At their weekend meeting in Italy, EU finance ministers urged Sweden to join the single currency and it is clear why they in Brussels were so keen for a "yes".

The eurozone needs economies like the Swedes' to bolster its credibility. The 12-nation bloc is facing stagnation and mounting budget deficits while Sweden is a model of Scandinavian efficiency. With growth at 2 per cent and unemployment at 4 per cent, Sweden outperforms the big eurozone economies. France is to break the euro's budget deficit ceiling of 3 per cent of GDP for three years in a row; Sweden has a surplus of some 1.4 per cent.

Admitting the Swedish kroner would have restored some faith in the euro when its rulebook, the so-called Stability and Growth Pact, is in disarray. But, with Swedish membership killed off for some years, the result will have a domino effect. Denmark's government has made clear it would like a second referendum to overturn the result of the vote in 2000 which rejected the euro. That prospect is now significantly further off. In turn, Britain will face less pressure to join since it will, for some years at least, have the company of two Scandinavian nations in the EU's outer economic tier.

Next to join the bloc may a few of the former Communist nations due to join the EU next year, but the addition of currencies such as the Polish zloty may not be so welcome to foreign exchange markets as the kroner.

Yesterday's vote showed how difficult it is to win a referendum for European integration. Recently the pro-European side has had a miserable run. Votes on the euro in Denmark three years ago, and on the Nice Treaty in Ireland in 2001 were both lost (the latter reversed by a second referendum the following year). None of the 12 nations that joined the euro consulted their people directly except France, which voted narrowly in favour of the Maastricht treaty.

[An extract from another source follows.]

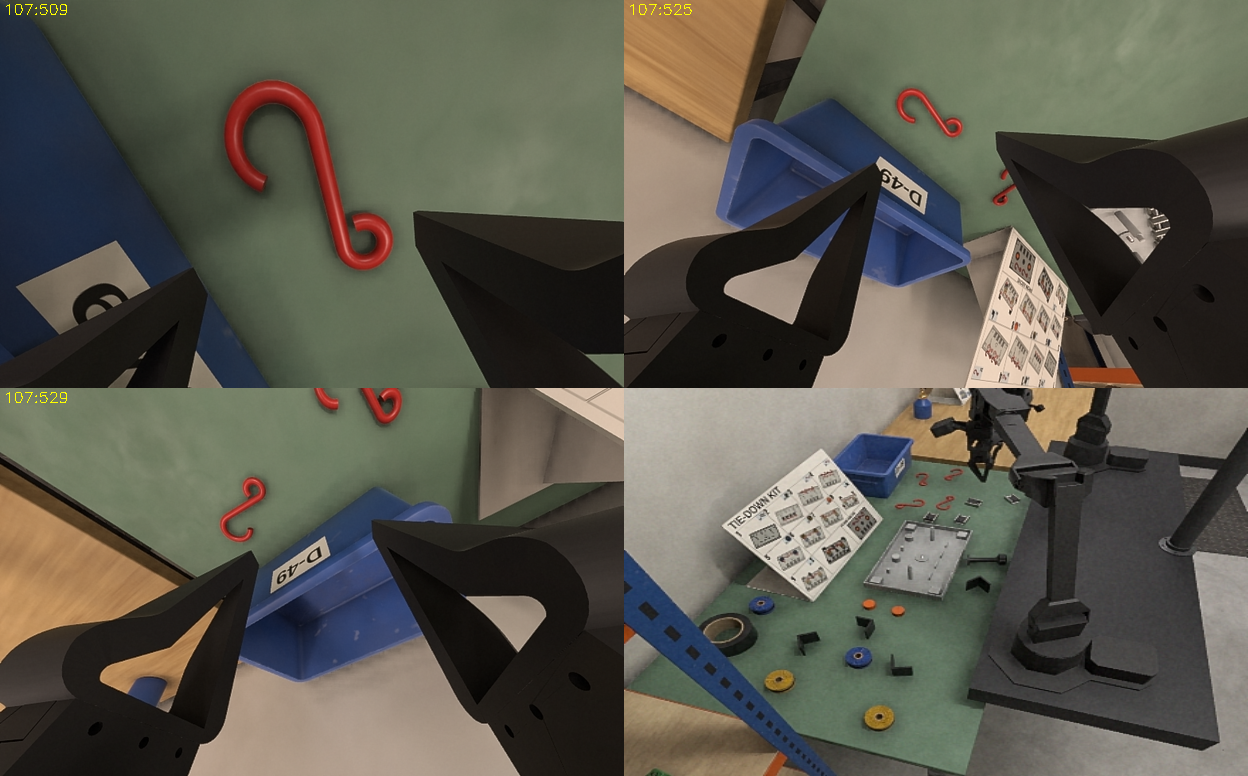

In Sweden, special factors made the pro-euro case particularly difficult. Historically, Swedes have been aloof from international organisations, prizing the neutrality that kept them out of the world wars of the last century. The vote to join the EU in 1994 was won only by a narrow margin. The euro vote shows the fragility of support for engagement in Europe and how many Swedes are convinced they do things better than the EU. Many fear joining the euro would undermine their famously generous welfare state.

The "yes" campaign was at times ham-fisted, but it deployed resources several times greater than the "no" side and had the backing of most of the political and media establishment in Sweden. Yet even this was not enough.